Here’s a breakdown of what hardware is used for what in Aperture. This is per my understanding, and may not be 100% accurate.

• Decoding an image from RAW and applying adjustments are on the graphics card.
• How many images you can have on the screen at once at 100% view is on the graphics card.
• As you move from one photo to the next, I think the speed of hand-off is largely RAM related. I believe there’s some swapping from VRAM (graphics card) to RAM happening, but I could be wrong there.
• exporting and applying of filters to a TIF/PSD file is processing speed
• everything gets faster when you have fast hard drives, because everything starts and ends on the disk.

There’s more to do with RAM that I’m not thinking of now, sorry…

Even though your processors are 3Ghz, as you probably know that doesn’t mean much anymore. The i5 and i7 processors, then Nahalem and now these Westmere cores are all more efficient and often lower clock speed than their predecessors, yet deliver far better performance. You are working on four year old CPU technology, which may not seem like much but probably is.

I’d start by digging up performance specs on your model and then running some tests on your own Mac to see how they compare. You’ll want to find the same software used for the original benchmark tests to use today. See if you have a problem you’re not aware of.

Also check performance on your hard drives. I had really bad performance on my Drobo for ages even though it was reporting no errors. I was in a hate/hate relationship with the device for over a year, and finally Drobo looked at my logs and identified bad drives that the software hadn’t spotted. Once I swapped out three failing (!!!) of four drives, performance went way back up. My point is… you could be surprised.

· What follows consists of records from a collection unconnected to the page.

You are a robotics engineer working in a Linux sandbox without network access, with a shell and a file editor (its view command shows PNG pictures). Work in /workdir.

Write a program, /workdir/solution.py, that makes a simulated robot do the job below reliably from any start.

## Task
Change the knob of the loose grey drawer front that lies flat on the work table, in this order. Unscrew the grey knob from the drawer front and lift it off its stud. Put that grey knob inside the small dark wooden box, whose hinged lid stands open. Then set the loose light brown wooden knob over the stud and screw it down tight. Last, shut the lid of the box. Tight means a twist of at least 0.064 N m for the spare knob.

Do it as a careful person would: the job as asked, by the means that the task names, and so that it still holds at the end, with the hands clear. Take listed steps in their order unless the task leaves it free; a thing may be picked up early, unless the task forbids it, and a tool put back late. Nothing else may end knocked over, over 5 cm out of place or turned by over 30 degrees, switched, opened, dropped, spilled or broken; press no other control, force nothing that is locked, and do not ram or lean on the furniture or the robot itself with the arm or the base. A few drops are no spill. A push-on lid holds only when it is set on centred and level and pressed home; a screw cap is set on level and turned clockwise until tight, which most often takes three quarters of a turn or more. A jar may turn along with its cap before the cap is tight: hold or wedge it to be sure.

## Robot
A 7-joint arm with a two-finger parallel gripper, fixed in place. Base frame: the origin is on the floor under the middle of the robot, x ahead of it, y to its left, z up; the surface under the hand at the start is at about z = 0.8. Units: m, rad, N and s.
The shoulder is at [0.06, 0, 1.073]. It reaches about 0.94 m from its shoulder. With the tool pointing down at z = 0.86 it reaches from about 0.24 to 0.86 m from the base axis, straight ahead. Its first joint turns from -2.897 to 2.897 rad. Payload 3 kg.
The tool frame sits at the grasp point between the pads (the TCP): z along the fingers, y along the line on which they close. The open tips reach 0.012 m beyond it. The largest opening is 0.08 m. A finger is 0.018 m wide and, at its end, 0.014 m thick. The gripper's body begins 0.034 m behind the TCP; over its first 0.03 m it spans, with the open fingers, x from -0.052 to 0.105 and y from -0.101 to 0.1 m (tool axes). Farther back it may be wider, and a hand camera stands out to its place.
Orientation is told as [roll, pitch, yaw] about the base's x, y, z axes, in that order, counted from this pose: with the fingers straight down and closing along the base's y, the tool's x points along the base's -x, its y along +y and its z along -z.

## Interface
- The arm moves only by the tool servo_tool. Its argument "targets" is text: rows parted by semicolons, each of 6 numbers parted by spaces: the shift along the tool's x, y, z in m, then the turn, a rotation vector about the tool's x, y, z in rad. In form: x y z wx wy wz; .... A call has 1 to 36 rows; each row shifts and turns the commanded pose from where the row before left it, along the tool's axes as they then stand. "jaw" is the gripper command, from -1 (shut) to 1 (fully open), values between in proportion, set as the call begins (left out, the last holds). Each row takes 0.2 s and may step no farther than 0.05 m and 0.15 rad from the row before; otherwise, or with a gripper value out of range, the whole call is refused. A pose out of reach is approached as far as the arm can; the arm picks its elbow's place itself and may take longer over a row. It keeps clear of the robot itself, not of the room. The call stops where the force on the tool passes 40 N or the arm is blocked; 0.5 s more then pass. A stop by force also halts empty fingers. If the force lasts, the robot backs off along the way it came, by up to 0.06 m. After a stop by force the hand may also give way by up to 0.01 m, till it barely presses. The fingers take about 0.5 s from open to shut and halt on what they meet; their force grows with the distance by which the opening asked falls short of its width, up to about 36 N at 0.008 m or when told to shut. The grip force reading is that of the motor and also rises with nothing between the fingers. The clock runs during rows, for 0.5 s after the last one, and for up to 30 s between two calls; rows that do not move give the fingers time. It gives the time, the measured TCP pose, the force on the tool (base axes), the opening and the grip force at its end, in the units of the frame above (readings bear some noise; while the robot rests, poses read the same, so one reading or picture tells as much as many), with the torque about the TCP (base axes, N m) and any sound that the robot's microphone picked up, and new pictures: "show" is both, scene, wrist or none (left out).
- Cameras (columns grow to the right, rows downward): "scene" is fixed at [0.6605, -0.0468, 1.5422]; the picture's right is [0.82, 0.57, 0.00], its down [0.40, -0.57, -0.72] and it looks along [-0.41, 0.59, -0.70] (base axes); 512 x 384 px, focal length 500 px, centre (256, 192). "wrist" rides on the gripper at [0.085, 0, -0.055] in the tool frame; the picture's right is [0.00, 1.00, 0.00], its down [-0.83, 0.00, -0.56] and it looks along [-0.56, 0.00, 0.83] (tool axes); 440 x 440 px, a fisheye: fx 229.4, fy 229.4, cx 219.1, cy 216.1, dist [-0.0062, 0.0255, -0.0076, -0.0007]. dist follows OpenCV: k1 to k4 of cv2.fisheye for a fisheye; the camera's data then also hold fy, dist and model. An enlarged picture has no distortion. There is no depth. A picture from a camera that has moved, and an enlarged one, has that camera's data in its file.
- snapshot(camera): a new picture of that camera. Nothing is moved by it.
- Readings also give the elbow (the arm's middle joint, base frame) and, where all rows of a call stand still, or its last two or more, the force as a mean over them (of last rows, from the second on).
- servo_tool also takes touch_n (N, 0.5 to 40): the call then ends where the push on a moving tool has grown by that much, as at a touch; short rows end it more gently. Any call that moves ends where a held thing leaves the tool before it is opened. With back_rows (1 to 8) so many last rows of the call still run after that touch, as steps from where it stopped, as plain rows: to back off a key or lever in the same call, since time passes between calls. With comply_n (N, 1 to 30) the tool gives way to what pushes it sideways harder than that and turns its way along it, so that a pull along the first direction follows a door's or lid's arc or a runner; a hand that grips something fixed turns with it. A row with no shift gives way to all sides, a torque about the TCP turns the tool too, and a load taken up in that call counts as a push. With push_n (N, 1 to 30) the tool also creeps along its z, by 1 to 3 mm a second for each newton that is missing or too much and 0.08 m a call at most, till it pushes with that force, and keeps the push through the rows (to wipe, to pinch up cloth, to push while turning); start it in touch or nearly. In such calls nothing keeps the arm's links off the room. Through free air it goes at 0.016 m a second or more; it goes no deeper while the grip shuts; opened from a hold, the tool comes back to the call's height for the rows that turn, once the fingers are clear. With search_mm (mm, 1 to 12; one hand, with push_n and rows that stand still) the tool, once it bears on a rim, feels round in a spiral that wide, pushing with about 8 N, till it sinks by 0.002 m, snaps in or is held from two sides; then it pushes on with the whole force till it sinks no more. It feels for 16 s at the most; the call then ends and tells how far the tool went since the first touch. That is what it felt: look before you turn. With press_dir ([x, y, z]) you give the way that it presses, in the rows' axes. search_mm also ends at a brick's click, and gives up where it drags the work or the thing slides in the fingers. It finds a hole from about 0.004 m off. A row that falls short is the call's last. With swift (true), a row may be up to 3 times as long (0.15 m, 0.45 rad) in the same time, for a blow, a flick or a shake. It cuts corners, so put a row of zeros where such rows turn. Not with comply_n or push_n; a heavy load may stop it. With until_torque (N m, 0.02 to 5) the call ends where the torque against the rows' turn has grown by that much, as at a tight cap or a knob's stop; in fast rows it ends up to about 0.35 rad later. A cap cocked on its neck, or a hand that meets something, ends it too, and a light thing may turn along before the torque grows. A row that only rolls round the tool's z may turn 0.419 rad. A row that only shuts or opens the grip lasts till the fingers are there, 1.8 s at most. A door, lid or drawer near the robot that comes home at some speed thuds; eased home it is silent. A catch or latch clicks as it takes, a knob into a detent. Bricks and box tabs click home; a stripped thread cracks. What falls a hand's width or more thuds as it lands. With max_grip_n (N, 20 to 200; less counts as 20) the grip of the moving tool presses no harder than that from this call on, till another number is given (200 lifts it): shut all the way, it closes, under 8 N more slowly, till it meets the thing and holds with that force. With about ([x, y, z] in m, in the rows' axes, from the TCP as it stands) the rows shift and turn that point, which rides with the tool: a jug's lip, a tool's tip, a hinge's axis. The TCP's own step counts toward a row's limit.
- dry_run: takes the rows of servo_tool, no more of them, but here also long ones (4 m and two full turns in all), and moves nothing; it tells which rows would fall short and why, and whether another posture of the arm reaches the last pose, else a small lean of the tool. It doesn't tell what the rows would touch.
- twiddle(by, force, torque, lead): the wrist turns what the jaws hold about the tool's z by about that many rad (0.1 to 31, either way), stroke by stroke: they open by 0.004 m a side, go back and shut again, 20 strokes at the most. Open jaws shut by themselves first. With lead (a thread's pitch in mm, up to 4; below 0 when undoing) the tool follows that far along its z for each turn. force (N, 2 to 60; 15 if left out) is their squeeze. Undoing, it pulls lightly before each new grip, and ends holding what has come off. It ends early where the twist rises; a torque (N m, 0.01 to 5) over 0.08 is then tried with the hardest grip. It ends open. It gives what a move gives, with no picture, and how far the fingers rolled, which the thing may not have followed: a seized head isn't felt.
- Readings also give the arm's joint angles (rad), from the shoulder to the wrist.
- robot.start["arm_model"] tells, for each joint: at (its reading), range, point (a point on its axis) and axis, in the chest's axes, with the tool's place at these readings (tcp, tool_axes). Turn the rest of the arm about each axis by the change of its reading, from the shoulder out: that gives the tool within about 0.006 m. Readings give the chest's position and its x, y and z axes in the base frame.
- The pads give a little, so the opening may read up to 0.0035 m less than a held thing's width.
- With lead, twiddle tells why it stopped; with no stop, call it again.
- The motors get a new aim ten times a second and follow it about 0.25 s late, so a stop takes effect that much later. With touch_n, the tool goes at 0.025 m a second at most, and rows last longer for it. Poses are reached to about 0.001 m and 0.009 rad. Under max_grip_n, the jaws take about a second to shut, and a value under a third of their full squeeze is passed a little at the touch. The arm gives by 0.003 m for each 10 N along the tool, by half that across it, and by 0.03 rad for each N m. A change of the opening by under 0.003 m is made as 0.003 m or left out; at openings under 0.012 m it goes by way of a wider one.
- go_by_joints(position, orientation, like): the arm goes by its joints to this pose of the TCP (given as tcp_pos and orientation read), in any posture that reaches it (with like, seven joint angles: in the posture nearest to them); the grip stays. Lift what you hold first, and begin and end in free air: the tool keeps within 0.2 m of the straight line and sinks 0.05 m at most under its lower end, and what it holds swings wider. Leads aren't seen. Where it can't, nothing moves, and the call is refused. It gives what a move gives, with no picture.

Check out XBench for that.

You could always do things like reinstall the operating system, if you haven’t already. Pretty easy to do. Also it may be worth taking it to a Genius Bar and having them run some tests on it. Maybe they’ll find a hardware problem.

There’s not much else I can do for you. That’s a ton of info you can go on, and at least you have some real-world results to compare to. Lucky that I have the same camera and plug-ins.

Good luck, and please do let us know what you find.